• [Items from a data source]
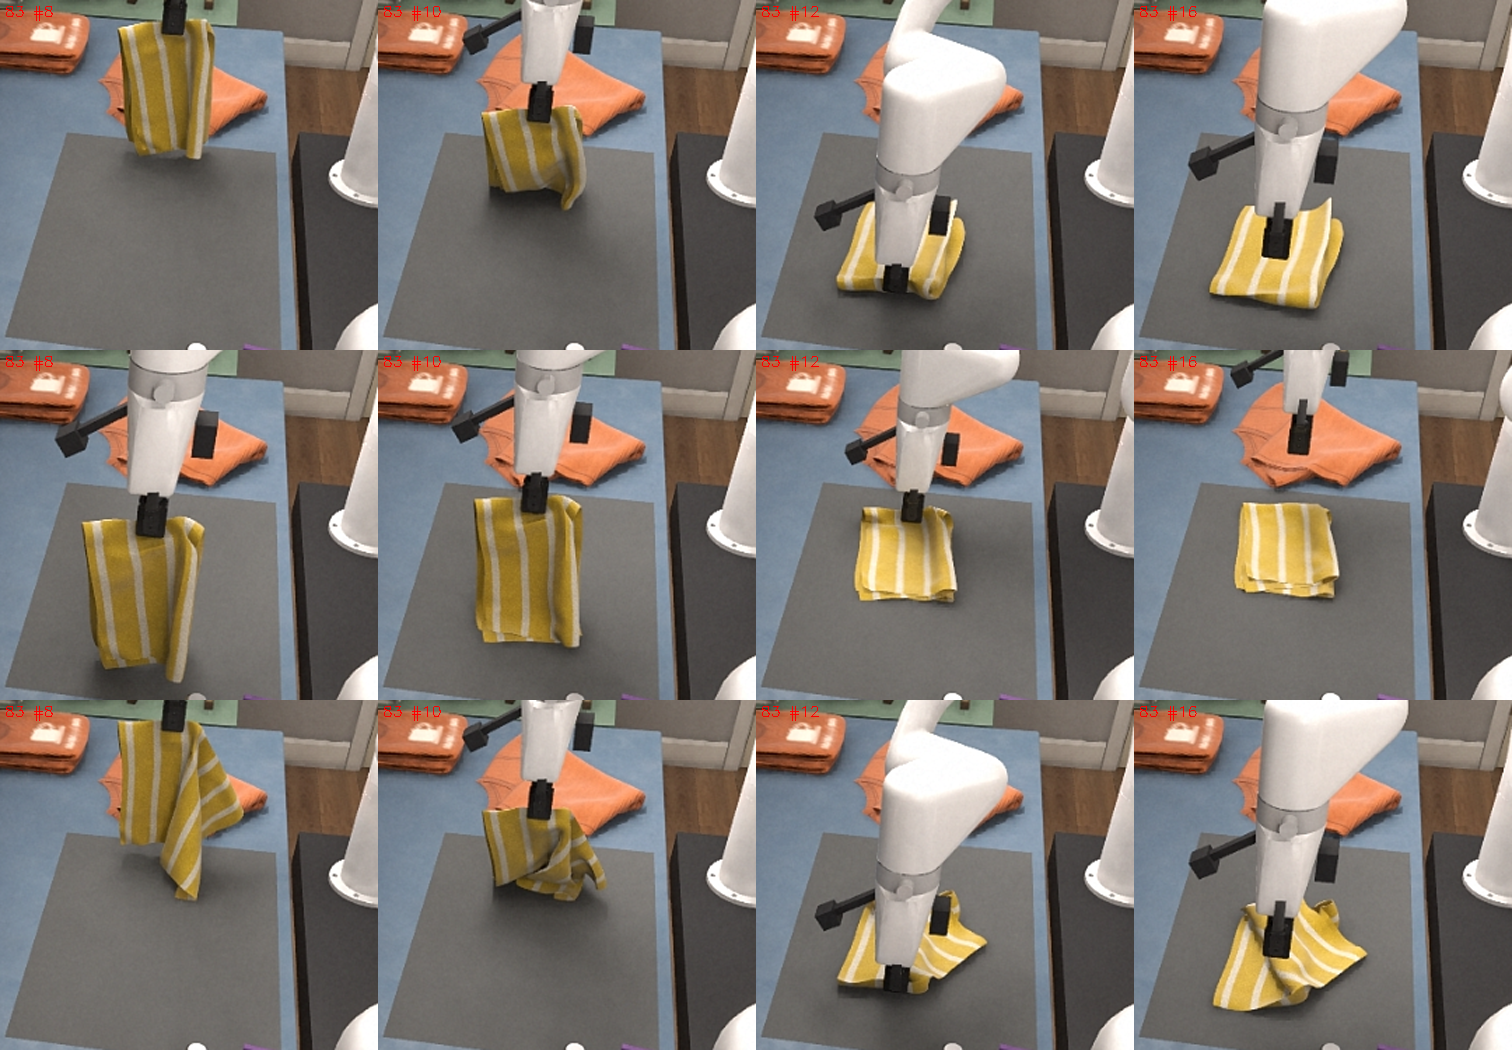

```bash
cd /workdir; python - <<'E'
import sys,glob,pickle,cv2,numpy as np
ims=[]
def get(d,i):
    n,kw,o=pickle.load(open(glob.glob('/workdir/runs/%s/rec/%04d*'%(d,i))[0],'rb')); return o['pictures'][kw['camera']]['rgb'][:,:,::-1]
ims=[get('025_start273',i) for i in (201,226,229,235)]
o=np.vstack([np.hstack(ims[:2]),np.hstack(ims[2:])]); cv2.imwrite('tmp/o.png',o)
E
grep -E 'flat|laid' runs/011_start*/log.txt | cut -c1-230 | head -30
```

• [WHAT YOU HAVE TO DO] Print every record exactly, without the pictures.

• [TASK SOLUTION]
```bash
cd /workdir; python - <<'E'
import sys,glob,pickle,cv2,numpy as np
ims=[]
def get(d,i):
    n,kw,o=pickle.load(open(glob.glob('/workdir/runs/%s/rec/%04d*'%(d,i))[0],'rb')); return o['pictures'][kw['camera']]['rgb'][:,:,::-1]
ims=[get('025_start273',i) for i in (201,226,229,235)]
o=np.vstack([np.hstack(ims[:2]),np.hstack(ims[2:])]); cv2.imwrite('tmp/o.png',o)
E
grep -E 'flat|laid' runs/011_start*/log.txt | cut -c1-230 | head -30
```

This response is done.